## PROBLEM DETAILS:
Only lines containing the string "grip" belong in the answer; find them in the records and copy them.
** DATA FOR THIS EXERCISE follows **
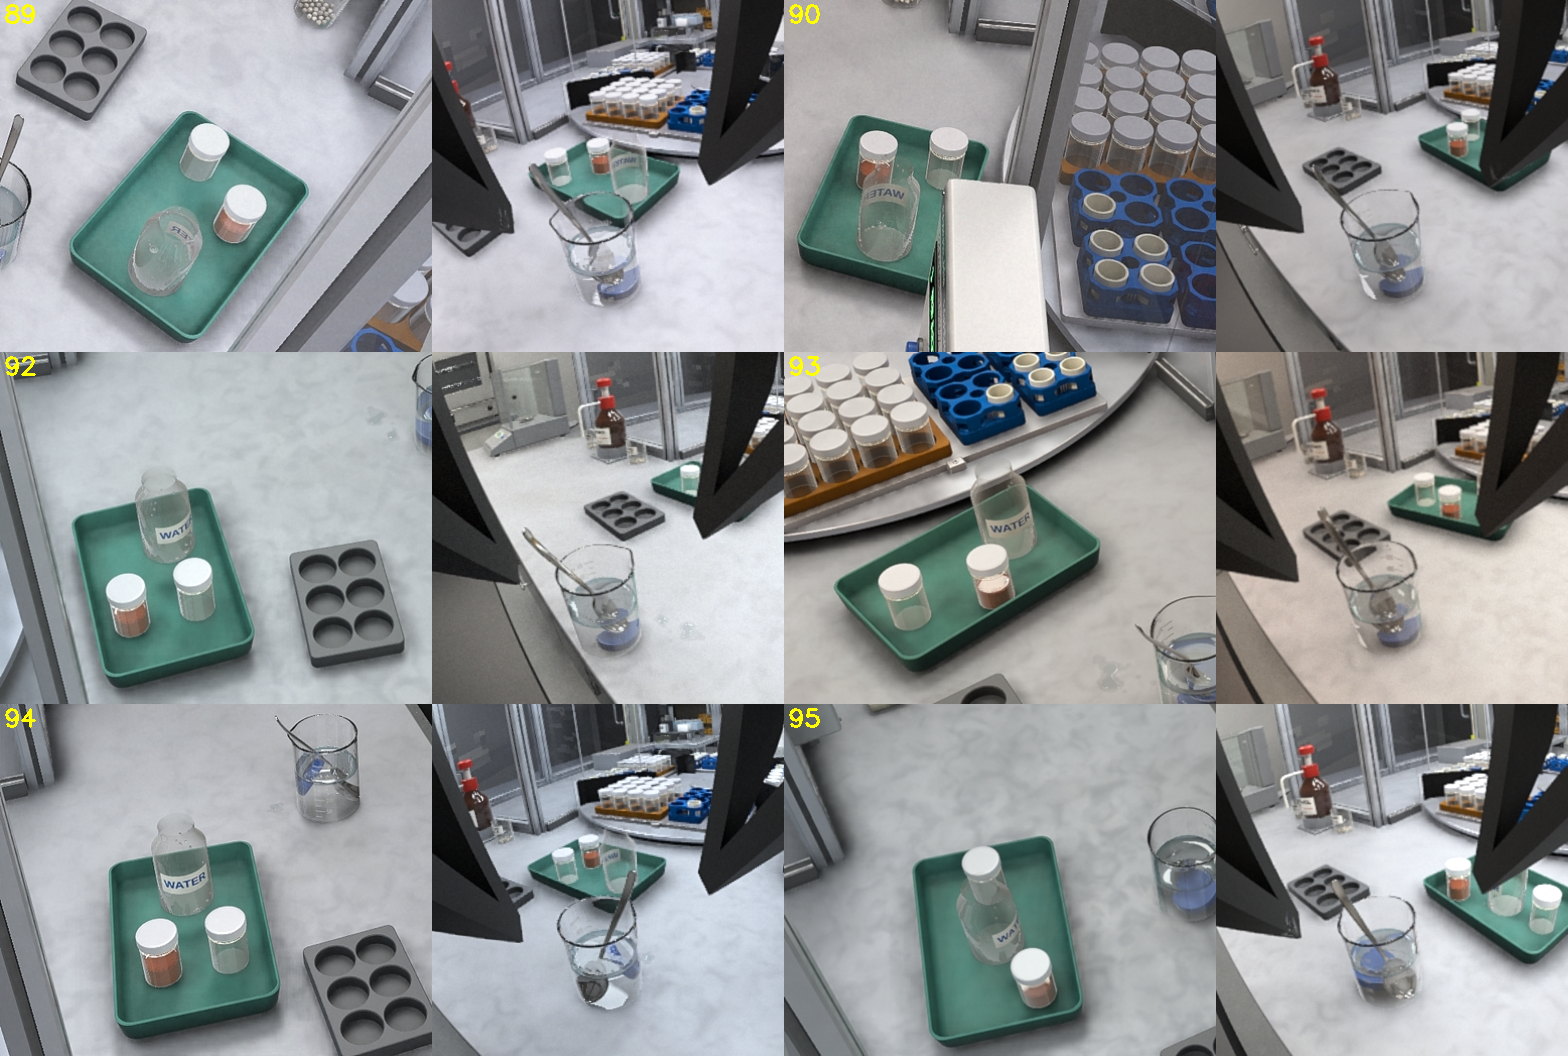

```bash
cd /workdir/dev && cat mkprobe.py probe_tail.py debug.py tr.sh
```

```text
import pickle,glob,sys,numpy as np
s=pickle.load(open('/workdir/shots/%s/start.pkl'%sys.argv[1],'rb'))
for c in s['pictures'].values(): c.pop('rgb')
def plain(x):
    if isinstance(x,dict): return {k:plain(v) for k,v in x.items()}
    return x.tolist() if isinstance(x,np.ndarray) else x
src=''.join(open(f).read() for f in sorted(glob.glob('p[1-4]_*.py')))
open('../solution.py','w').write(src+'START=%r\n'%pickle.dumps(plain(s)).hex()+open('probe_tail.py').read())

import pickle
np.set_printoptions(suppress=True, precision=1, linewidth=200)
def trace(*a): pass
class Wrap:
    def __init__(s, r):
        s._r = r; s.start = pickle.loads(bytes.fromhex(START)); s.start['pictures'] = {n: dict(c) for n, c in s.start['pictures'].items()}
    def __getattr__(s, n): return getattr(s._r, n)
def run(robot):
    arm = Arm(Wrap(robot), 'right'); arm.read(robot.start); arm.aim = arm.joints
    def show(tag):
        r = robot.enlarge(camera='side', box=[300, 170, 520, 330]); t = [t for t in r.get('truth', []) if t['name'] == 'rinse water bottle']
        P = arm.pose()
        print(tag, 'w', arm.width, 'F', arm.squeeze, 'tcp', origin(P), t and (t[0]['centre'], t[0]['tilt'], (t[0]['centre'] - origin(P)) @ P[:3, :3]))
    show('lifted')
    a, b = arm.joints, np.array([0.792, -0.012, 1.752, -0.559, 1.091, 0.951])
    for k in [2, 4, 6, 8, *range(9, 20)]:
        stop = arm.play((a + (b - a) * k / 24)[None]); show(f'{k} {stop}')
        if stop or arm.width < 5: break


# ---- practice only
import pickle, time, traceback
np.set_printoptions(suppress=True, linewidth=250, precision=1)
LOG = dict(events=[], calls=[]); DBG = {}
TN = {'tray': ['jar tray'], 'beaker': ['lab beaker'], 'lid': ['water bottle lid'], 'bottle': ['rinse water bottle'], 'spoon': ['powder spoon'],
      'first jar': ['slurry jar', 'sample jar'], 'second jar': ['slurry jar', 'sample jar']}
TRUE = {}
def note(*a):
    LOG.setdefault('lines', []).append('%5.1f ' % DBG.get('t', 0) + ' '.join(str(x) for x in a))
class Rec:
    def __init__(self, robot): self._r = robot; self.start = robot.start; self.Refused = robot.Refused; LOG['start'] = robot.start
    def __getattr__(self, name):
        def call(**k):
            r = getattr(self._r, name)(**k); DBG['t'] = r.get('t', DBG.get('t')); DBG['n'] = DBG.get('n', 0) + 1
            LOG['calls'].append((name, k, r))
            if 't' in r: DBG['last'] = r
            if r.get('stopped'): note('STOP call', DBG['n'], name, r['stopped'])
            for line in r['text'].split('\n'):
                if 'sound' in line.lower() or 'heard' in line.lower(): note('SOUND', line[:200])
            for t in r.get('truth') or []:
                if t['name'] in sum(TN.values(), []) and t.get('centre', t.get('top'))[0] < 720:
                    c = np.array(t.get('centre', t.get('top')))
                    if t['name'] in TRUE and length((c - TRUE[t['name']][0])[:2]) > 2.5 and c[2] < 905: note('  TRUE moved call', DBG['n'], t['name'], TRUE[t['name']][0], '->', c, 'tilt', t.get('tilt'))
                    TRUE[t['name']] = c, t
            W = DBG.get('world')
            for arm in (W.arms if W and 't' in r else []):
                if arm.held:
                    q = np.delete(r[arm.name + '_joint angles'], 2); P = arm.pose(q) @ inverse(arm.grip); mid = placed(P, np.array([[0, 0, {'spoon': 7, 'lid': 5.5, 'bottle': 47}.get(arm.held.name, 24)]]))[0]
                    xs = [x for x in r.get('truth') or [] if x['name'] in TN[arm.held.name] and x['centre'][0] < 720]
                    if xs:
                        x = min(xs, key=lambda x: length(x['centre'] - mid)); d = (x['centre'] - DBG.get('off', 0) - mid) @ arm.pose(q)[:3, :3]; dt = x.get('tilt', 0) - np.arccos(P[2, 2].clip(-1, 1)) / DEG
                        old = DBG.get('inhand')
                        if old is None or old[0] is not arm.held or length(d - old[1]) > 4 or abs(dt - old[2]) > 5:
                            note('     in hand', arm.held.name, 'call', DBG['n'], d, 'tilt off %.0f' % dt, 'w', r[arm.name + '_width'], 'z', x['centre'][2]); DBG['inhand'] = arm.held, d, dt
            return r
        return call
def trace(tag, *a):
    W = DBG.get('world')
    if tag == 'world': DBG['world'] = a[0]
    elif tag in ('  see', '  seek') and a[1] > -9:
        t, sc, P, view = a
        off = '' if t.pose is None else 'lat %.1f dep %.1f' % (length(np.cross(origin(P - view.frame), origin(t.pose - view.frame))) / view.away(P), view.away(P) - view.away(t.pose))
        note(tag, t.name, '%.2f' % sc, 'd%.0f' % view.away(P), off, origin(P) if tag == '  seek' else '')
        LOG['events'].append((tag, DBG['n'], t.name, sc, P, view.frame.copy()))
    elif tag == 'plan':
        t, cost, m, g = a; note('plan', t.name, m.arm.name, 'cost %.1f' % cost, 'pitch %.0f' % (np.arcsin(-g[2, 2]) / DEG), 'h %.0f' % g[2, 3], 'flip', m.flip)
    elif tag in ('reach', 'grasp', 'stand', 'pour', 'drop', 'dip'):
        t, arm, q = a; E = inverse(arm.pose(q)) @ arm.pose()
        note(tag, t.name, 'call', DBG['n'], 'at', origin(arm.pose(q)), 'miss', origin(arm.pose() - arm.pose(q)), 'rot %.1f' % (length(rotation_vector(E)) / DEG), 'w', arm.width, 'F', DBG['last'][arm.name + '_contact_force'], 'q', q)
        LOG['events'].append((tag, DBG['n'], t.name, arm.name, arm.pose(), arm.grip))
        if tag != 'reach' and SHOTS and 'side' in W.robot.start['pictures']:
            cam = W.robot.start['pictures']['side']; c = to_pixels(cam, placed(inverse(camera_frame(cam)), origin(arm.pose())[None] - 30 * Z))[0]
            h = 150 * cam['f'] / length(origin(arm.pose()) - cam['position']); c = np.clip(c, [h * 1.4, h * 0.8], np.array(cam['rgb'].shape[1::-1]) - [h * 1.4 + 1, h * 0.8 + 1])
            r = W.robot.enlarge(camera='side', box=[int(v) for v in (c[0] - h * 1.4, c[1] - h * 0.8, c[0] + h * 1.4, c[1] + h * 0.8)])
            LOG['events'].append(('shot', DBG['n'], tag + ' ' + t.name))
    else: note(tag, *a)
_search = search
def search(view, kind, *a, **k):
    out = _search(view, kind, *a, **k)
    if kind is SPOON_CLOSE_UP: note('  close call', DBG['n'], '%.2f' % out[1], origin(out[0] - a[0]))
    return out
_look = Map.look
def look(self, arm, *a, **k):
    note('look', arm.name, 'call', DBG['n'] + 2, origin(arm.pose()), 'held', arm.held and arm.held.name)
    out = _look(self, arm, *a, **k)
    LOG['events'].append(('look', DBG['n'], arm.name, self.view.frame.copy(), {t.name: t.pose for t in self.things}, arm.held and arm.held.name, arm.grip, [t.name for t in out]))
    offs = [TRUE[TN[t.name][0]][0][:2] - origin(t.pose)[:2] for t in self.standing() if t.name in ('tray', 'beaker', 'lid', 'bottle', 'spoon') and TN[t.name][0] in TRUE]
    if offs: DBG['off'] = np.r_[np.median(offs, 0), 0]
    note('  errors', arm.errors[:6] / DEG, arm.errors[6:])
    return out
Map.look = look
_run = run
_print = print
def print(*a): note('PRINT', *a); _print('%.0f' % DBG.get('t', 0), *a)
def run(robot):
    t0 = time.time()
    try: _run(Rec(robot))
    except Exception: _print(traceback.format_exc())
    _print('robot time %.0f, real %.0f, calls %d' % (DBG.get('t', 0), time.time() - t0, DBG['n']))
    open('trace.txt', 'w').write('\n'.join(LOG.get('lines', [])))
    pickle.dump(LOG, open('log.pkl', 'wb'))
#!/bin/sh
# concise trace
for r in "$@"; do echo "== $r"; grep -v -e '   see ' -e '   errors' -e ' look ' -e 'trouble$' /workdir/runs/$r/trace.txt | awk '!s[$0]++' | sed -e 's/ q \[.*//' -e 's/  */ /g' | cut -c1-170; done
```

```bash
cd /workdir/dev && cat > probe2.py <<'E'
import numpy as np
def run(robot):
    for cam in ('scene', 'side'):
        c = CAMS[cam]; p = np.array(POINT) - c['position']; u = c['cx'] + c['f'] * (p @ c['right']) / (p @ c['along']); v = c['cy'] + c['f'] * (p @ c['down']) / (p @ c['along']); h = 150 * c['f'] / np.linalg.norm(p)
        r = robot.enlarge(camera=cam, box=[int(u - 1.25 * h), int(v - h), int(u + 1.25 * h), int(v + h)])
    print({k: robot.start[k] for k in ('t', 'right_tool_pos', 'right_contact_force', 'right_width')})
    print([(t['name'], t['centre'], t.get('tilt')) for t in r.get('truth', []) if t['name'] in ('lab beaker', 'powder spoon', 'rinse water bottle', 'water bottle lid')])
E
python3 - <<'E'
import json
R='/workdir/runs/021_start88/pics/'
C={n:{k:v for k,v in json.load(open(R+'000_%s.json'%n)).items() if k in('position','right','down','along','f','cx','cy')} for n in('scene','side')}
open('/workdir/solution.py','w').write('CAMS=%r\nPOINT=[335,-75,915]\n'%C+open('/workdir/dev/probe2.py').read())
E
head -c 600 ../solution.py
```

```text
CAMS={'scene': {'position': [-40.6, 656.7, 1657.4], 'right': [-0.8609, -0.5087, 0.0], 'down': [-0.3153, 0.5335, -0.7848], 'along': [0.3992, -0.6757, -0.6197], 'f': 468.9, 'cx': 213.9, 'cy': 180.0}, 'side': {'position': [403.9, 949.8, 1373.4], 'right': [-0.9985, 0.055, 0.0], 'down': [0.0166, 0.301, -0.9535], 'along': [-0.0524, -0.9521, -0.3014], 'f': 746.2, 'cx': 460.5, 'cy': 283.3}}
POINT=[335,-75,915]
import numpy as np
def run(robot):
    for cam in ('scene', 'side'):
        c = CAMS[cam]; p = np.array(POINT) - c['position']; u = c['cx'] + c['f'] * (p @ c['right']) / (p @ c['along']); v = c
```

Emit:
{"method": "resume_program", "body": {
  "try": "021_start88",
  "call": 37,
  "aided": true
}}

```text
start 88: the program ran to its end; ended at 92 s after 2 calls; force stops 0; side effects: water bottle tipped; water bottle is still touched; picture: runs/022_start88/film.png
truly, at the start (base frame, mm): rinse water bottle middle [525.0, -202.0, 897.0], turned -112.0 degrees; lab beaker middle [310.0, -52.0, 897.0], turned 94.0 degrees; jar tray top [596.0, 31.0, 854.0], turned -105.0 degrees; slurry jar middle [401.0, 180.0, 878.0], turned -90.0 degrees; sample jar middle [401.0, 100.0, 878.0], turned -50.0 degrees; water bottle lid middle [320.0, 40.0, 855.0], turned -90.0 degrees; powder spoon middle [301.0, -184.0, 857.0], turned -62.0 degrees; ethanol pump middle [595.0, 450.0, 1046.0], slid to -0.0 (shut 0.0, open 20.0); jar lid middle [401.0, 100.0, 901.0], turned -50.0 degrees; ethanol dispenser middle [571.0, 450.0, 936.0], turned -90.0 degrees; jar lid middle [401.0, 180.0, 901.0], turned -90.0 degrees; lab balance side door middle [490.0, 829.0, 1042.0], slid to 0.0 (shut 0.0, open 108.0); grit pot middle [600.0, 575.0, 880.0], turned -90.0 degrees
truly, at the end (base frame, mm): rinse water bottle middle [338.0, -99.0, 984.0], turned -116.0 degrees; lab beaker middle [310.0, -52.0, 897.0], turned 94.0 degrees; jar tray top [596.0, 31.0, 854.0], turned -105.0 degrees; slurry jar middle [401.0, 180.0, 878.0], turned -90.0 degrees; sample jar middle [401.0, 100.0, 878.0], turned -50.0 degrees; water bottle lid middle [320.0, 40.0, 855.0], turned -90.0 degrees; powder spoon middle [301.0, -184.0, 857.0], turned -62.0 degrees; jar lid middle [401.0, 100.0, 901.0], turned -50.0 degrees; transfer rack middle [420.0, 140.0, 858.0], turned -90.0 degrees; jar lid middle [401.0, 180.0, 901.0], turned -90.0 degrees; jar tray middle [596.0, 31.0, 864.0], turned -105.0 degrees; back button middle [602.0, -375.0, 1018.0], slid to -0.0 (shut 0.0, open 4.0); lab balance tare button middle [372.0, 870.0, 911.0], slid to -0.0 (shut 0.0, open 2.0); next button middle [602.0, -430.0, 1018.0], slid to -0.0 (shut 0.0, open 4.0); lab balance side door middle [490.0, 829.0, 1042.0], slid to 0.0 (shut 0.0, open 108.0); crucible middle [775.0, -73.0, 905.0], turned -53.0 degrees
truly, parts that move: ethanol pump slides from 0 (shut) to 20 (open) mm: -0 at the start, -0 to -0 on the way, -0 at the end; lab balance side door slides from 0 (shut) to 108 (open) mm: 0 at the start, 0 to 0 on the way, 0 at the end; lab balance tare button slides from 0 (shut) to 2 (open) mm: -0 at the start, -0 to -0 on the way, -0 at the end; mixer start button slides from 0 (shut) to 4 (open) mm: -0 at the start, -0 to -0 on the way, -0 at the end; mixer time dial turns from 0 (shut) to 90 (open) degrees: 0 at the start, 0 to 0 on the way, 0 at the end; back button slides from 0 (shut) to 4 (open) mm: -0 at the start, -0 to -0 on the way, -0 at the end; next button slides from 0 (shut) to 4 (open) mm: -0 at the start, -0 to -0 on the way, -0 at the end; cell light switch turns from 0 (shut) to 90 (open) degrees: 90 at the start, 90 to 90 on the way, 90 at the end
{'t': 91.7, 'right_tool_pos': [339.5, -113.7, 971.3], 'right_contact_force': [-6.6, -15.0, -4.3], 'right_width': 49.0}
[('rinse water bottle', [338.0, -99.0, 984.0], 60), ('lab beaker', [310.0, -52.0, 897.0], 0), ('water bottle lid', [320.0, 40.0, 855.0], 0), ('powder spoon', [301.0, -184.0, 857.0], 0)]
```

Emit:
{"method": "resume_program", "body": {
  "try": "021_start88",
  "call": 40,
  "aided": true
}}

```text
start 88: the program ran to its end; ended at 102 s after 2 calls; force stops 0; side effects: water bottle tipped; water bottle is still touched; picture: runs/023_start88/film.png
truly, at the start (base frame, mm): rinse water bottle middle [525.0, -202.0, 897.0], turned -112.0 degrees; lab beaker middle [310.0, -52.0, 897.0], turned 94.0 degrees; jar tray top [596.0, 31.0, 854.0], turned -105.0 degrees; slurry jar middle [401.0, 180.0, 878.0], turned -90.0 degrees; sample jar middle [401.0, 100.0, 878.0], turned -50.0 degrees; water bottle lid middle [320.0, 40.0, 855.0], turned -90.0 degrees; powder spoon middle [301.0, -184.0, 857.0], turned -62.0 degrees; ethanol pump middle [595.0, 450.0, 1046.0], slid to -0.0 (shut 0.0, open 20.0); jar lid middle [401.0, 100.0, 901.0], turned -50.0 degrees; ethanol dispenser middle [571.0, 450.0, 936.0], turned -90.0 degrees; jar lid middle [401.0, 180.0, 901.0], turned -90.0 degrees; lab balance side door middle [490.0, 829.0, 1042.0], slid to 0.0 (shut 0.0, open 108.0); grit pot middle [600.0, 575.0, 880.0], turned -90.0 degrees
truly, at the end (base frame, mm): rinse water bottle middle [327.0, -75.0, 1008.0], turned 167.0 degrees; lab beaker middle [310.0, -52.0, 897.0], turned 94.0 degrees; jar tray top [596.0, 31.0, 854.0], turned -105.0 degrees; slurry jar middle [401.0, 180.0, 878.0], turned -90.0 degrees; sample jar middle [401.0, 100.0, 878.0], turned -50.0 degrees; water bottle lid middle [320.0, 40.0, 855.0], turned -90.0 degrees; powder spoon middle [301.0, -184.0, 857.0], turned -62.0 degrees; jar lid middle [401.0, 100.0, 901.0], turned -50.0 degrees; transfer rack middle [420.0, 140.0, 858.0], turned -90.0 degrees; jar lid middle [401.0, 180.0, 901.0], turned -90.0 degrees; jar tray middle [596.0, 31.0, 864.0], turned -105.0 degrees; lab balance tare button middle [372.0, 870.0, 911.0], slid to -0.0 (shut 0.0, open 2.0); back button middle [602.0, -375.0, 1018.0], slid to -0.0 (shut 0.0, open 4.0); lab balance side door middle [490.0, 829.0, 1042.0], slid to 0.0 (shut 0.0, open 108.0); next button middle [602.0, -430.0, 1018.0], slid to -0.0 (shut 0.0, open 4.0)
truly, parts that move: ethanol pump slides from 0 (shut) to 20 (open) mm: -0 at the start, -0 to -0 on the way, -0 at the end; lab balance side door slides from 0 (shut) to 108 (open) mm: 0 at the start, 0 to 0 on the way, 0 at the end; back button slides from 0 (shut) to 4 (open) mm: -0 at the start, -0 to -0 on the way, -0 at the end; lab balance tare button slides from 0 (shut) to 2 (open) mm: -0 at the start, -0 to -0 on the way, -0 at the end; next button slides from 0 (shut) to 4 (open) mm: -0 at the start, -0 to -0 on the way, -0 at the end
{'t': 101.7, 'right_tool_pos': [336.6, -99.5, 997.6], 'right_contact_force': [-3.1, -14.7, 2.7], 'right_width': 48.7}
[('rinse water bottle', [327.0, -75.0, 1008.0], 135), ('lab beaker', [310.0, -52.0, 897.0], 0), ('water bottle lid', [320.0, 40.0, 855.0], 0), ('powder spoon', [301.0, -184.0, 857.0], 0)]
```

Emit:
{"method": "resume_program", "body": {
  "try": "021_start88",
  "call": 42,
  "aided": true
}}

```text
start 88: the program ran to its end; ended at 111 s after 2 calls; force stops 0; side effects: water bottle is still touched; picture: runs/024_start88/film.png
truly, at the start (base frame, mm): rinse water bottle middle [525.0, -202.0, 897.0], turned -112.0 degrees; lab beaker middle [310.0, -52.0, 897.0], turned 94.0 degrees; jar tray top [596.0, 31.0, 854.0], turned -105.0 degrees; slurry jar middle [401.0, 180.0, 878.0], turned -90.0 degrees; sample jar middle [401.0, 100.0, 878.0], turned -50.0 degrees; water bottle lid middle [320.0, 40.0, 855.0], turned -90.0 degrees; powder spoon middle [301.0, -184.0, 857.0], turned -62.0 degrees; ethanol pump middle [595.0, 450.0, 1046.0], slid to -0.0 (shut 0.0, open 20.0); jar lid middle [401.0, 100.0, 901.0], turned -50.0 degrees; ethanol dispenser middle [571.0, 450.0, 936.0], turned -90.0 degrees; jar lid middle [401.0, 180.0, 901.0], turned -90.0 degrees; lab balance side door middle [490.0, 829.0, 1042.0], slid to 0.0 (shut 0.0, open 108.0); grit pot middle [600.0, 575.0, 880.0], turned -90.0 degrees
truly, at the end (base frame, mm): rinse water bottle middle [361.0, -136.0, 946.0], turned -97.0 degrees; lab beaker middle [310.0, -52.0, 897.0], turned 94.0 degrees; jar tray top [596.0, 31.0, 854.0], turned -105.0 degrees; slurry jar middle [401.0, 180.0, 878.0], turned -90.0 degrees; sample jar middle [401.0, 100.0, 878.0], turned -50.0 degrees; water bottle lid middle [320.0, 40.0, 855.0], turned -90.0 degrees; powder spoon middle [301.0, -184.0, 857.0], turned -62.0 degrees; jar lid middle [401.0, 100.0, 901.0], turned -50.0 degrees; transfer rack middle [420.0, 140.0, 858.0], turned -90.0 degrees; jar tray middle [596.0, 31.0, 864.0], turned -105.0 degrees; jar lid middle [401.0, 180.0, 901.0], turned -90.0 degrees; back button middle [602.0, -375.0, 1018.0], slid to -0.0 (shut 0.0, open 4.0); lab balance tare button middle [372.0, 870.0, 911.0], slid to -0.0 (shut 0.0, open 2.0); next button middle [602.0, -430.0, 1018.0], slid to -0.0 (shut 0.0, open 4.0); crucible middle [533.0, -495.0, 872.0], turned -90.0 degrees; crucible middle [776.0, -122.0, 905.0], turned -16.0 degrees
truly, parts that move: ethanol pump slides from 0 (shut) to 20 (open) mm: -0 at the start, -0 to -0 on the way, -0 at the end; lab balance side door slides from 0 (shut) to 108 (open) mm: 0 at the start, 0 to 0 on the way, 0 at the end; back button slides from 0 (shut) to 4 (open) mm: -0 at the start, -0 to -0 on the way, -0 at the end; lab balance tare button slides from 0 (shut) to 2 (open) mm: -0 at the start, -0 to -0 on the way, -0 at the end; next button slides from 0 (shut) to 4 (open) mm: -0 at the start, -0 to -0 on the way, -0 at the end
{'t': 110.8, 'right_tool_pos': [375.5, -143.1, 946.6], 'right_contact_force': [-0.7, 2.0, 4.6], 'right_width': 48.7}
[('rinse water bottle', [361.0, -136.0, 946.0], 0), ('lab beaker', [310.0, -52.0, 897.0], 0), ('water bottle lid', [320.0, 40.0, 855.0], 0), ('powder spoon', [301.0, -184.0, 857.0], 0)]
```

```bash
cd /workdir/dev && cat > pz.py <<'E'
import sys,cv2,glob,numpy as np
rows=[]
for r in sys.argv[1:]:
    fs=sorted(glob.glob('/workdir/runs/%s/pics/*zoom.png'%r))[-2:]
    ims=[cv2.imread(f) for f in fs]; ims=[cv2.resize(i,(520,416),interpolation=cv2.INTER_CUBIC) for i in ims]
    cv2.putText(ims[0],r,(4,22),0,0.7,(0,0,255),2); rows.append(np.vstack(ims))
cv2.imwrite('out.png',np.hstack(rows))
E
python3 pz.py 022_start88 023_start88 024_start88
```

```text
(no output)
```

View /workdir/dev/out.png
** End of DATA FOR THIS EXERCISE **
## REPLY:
                    q = np.delete(r[arm.name + '_joint angles'], 2); P = arm.pose(q) @ inverse(arm.grip); mid = placed(P, np.array([[0, 0, {'spoon': 7, 'lid': 5.5, 'bottle': 47}.get(arm.held.name, 24)]]))[0]
        LOG['events'].append((tag, DBG['n'], t.name, arm.name, arm.pose(), arm.grip))
    LOG['events'].append(('look', DBG['n'], arm.name, self.view.frame.copy(), {t.name: t.pose for t in self.things}, arm.held and arm.held.name, arm.grip, [t.name for t in out]))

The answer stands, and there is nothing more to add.